Blah, blah, blah, blah. I am sick and tired of every predicted next crisis. It is all a lie. This market does absolutely nothing but go up. Go ahead, tell me another lie.
Oh, look at the ETF fund with symbol SRS. It goes nowhere but DOWN. If commerical real estate were ACTUALLY in trouble, the ETF funds like SRS would be going up. The banks are in trouble? LOL. What a lie, the ETF fund FAZ goes nowhere but DOWN. Housing? Hee, hee, hee. Stocks like TOL and KBH go nowhere but UP. Nothing in the financial world is tied to the truth. Nothing is tied to the actual truth in this economy. Not one thing.
This is the housing price index from the fhfa.gov housing cost site. How about YOU tell the truth.
I know what is happening. You are not understanding the nature of my posts, apparently. The markets are being driven in the exact opposite direction of what is actually happening. SARCASM.
The CEO of Kroger the other day in an interview I believe was very insightful said she did not believe employment would be “coming back” anytime soon and would not till some kind of industry grows up to absorb those out of work.
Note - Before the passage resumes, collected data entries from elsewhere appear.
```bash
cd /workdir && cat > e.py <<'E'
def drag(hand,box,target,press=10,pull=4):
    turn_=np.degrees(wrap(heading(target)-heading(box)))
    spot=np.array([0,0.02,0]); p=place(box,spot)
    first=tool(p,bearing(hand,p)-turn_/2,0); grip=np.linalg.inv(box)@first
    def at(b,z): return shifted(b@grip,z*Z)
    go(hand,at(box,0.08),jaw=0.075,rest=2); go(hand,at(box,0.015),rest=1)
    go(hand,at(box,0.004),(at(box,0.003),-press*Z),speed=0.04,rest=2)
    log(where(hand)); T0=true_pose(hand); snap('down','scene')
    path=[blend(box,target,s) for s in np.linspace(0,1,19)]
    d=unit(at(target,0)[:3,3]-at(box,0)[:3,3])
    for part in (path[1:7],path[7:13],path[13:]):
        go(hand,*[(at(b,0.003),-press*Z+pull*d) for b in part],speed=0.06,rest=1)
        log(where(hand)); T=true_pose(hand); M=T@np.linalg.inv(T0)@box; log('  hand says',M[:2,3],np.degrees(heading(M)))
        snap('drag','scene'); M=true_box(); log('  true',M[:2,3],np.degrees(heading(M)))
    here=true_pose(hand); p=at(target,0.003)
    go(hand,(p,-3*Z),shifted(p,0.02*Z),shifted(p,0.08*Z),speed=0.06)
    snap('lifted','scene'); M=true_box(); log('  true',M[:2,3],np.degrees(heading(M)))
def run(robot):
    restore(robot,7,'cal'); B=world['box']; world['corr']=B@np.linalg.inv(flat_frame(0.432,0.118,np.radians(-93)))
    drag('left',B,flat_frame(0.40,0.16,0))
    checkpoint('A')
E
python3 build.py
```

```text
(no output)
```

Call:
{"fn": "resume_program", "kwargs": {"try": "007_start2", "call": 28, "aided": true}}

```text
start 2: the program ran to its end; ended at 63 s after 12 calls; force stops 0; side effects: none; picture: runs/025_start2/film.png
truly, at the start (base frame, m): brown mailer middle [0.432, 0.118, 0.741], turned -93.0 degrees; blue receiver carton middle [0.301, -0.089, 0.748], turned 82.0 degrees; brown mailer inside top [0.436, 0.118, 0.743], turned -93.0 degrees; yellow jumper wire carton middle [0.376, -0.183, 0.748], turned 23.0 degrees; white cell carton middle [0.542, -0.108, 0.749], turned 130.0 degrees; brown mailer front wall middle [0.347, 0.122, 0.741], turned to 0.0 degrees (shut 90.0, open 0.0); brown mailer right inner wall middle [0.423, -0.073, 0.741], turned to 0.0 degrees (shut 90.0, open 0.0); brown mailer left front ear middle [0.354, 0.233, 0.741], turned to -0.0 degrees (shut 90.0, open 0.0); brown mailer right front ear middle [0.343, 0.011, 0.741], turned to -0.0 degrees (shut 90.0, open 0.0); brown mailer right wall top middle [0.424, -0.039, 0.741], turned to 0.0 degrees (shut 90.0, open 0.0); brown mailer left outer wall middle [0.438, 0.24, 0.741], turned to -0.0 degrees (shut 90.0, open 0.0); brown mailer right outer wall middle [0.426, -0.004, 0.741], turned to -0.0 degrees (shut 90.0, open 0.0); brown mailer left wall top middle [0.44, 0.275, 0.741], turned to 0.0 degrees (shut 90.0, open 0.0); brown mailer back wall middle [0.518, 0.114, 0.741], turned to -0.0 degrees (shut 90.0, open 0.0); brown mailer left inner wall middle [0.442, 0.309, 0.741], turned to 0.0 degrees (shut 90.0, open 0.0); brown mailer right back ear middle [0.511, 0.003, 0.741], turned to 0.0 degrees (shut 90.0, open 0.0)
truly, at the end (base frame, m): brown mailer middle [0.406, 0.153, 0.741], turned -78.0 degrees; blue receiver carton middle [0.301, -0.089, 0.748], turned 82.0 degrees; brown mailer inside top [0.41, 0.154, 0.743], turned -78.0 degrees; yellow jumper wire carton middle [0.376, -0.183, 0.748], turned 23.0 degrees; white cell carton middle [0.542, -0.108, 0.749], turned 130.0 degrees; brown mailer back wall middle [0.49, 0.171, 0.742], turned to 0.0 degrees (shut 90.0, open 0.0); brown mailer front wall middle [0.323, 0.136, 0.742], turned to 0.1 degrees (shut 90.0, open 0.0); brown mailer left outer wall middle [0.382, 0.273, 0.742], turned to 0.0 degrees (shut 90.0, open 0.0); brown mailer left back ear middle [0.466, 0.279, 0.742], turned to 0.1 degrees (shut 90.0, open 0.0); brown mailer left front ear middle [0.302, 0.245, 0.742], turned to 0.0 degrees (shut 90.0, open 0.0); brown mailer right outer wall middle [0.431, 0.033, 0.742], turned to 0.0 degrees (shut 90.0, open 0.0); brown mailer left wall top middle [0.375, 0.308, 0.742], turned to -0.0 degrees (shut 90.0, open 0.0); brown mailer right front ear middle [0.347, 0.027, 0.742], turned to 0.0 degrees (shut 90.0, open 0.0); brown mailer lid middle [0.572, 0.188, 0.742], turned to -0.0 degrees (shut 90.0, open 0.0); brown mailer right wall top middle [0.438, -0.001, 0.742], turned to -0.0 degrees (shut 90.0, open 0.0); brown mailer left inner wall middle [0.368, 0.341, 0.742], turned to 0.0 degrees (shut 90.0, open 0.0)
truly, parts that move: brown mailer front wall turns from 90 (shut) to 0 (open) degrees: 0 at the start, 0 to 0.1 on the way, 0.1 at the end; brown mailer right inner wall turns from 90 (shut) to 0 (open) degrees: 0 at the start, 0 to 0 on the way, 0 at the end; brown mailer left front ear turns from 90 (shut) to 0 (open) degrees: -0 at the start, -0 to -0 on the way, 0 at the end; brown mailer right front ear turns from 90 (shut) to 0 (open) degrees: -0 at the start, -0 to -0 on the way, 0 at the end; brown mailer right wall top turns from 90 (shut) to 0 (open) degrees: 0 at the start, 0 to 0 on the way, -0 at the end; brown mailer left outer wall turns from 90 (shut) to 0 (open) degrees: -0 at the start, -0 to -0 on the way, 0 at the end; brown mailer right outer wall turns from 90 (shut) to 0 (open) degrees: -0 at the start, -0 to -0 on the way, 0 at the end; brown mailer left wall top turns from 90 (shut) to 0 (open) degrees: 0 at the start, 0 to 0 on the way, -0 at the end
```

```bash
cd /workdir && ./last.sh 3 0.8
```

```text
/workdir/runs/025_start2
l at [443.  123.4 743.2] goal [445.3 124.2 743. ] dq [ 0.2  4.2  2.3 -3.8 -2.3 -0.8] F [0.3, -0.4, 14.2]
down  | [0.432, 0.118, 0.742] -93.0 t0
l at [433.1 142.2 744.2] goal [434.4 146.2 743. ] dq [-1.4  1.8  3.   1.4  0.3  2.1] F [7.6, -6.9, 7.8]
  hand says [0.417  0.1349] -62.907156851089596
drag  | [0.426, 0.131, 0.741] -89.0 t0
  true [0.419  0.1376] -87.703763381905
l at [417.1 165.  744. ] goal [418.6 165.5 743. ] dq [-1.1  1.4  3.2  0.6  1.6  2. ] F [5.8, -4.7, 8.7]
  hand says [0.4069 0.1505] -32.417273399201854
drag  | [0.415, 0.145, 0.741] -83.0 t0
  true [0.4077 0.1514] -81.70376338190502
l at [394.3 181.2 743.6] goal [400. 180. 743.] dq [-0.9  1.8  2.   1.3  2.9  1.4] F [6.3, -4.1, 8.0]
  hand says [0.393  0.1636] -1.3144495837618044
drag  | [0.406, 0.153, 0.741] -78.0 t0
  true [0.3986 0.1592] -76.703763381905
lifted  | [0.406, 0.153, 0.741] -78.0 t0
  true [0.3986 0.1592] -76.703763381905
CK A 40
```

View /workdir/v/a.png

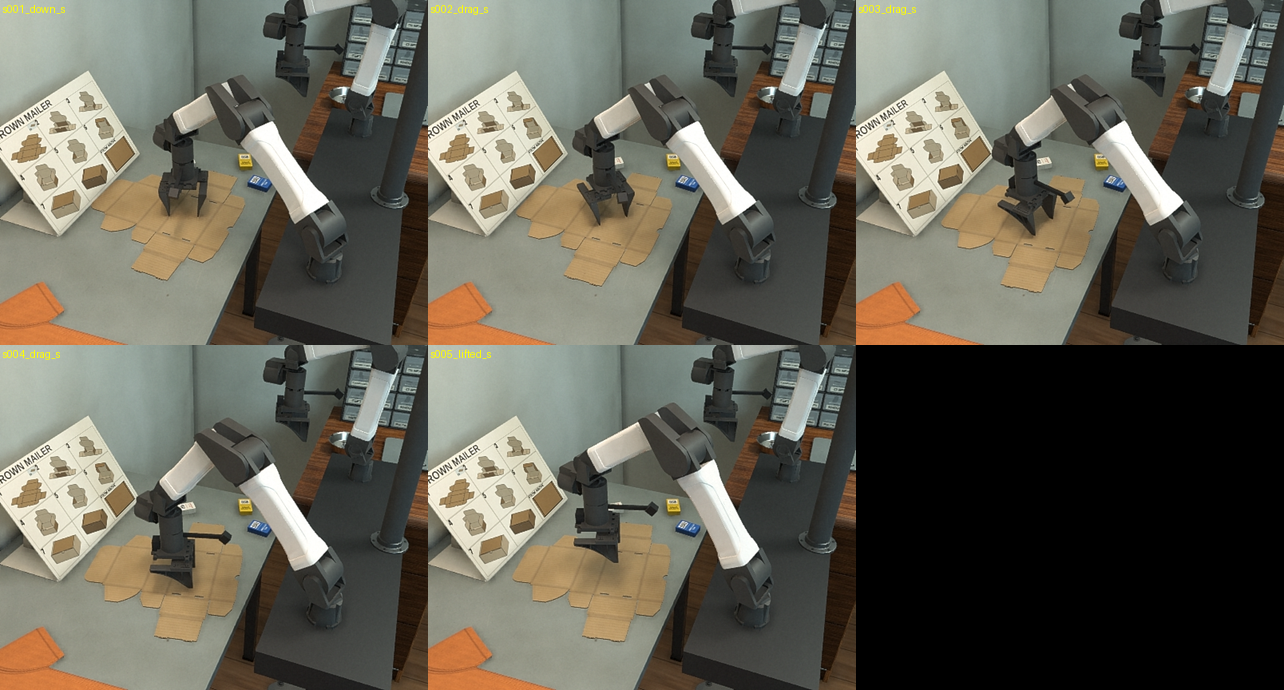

Her theory is firms have no intention of adding to payrolls even if business picks up because most of the workforce has been replaced by technological improvements allowing fewer individuals to do more. She added there is little new manufacturing, which is labor intensive, on the horizon domestically either.
So, where does that leave the banks, mostly the regional banks that are heavily burdened by this coming nightmare? My guess is they will be made insolvent and be made wards of the huge banking enterprises. The empty office structures will wither as monuments to stupidity on a grand scale while retail space will lag till employment picks up or the internet is made less attractive say by forcing sales taxes upon on line purchases. Again IMO.
Vince
Why do they keep referring to it as “the next” collapse? Commercial real estate collapsed last December and continued falling through successive floors like the World Trade Center all last spring.
That's how I see it- as I've mentioned previously, if you go south of where we live, there's a billion-dollar condo conversion of the shipyard where my Mom & Dad met.
Years have passed as they moved dirt around, built one sales office, then another. Breathless ads proclaiming "Phase one Gone! Don't miss Phase 2!"
And so on- but they never built the condos. Still moving dirt around, being sued for nonperformance.
Go north of here, see what I call "the towers of silence."
They built the shell, the 2 months ago padlocked the place. Now, they've taken down the signs.
Harry Dent “The Great Depression Ahead”
Watch for this bubble to burst in 2010
Predicts commodities bubble to burst, too, for all you gold buyers
http://www.youtube.com/watch?v=nF18_-iZTe0
The Keynesians believed you could pay people to dig ditches and fill them up again to stimulate the economy.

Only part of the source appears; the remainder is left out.